Modern Times gets even better. The last three songs are so rich that I hesitate to say much about them after only four or five listenings in the short time since I bought the CD. The musicianship is hair-raising, the singer, the songs and the band in perfect balance. The playing of Dylan's band Tony Garnier, bass, cello; George G. Receli, drums, percussion; Stu Kimball, guitar; Denny Freeman, guitar; and Donnie Herron, steel guitar, violin, viola, and mandolin, with Dylan on guitar, harmonica, and piano must be especially gratifying for the man who wrote so well in Chronicles about the trials and tribulations that go into getting a song right. No wonder: the producer here is the singer/songwriter himself (alias Jack Frost). Describing the New Orleans session that produced great songs like "Dignity," "Series of Dreams," and "Ring Them Bells," Dylan speaks of how "the tune was gaining weight by the minute and none of its clothes were fitting," and how "we worked it to a standstill. Dan [Lanois, the producer] would have to be a shaman to make this work." He talks of the song in question becoming "more unfinished" as they "rolled on" and he complains that "the lyrics were so full of cloudy meaning" that "there was nothing in the song that was transforming itself, not even with all the ambiance."
In Modern Times, the clothes fit like a second skin and the ambiance is irresistible.
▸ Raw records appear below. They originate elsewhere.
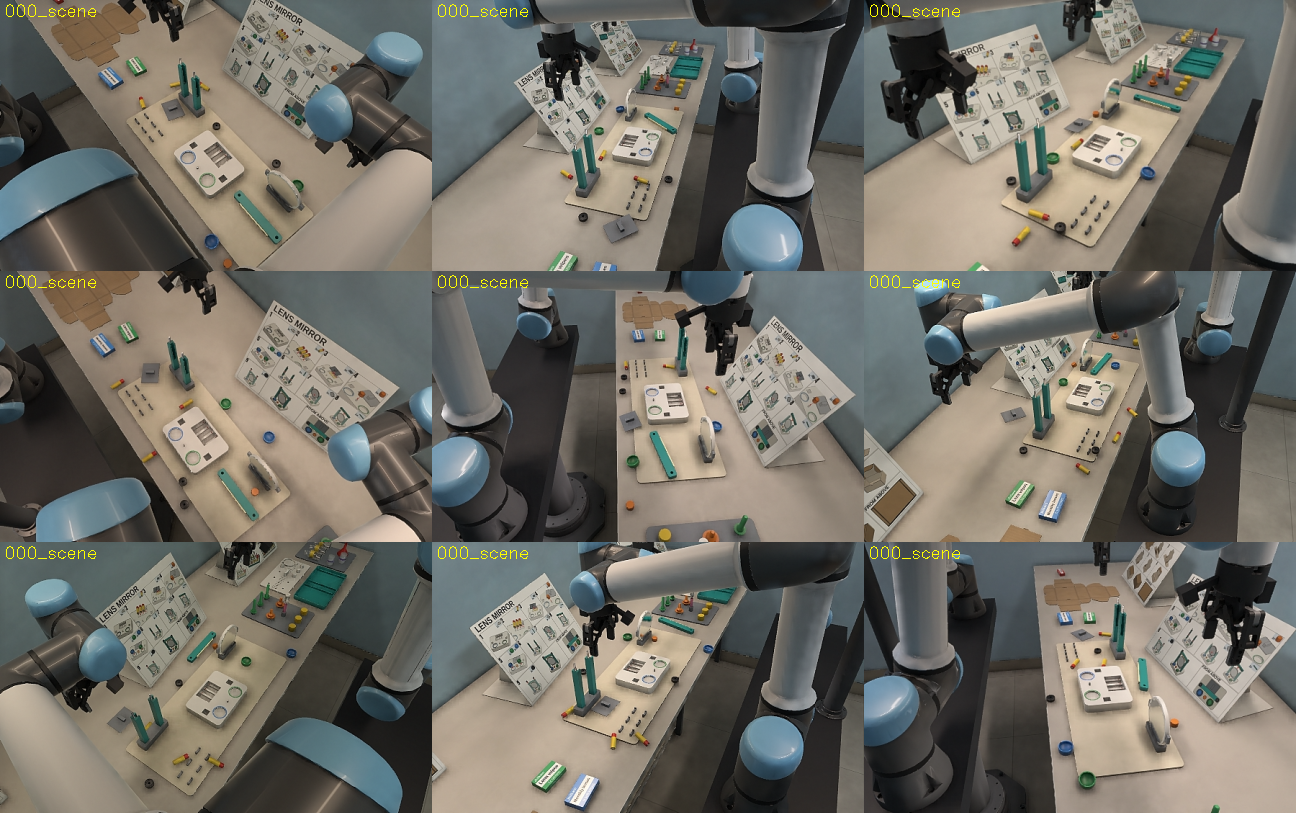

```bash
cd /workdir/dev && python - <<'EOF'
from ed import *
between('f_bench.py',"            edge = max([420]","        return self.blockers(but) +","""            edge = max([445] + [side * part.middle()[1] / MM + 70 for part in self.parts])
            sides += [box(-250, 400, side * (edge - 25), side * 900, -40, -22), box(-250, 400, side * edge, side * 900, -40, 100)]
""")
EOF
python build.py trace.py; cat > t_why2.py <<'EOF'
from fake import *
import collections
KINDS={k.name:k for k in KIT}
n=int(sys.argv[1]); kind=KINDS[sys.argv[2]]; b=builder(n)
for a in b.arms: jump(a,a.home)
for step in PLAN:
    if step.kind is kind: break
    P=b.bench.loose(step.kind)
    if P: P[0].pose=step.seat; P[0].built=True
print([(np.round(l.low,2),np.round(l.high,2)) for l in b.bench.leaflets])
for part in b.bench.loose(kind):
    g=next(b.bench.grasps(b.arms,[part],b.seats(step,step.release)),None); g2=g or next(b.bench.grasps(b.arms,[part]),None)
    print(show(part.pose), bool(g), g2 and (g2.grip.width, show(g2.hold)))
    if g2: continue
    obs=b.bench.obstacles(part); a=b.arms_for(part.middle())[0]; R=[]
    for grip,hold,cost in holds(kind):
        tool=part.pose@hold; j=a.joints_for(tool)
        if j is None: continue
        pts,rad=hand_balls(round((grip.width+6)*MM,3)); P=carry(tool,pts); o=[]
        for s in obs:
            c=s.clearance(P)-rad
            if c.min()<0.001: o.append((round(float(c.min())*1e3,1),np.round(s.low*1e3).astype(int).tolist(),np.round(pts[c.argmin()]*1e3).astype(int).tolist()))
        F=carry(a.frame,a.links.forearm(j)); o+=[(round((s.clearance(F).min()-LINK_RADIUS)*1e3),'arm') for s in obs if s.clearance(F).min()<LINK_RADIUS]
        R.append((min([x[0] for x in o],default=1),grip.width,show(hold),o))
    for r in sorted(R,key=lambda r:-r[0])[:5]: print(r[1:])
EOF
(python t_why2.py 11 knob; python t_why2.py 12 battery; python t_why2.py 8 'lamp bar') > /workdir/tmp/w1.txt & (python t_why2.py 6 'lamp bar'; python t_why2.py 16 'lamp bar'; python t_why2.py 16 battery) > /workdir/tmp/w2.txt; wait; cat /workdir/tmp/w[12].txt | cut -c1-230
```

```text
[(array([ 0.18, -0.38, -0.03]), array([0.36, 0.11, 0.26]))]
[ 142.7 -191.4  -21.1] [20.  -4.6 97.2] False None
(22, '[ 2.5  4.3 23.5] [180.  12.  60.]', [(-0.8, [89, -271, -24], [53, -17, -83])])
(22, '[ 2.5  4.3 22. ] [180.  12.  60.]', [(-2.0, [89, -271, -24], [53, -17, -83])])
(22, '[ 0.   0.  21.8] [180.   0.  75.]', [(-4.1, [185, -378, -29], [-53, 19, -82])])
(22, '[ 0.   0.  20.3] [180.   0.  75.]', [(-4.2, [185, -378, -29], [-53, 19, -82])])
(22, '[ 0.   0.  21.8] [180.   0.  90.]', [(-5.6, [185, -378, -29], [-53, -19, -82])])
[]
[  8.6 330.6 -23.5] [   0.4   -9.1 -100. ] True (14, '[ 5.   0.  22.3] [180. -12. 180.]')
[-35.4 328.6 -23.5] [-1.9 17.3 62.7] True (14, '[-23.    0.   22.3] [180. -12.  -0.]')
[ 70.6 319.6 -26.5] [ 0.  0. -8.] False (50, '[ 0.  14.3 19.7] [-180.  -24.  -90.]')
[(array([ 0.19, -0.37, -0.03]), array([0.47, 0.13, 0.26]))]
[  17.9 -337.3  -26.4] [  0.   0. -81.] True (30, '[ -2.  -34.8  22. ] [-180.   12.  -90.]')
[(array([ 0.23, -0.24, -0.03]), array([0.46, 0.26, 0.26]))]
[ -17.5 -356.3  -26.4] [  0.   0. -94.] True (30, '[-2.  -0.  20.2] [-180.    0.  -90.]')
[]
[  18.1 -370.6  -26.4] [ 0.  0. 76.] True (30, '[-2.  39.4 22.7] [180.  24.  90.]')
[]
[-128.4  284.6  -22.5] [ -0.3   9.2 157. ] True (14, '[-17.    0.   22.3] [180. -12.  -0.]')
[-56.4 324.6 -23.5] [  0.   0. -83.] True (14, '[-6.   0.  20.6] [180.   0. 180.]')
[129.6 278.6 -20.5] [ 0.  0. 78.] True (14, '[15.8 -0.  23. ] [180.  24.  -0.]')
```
Just listen to the driving, relentlessly building, brilliantly played "The Levee's Gonna Break" where at the end Dylan has you feeling the levee is America ("Some people still sleeping/Some people are wide awake"). And then get ready for "Ain't Talkin'," the song that closes the album. If you must, you can imagine Dylan as Chaplin "just walkin'" off down the road into the closing iris of sunset (except that in Modern Times, a gorgeous girl named Paulette Goddard is by the Little Fellow's side), but it's too amazing a creation to mar with anything external. Some of Dylan's more literary enthusiasts are bound to call it his King Lear or his Hamlet.
Now that I've just listened to that song again, I'd have to say that in the context of Bob Dylan's storybook career, the comparison to Lear and Hamlet is not really all that far-fetched.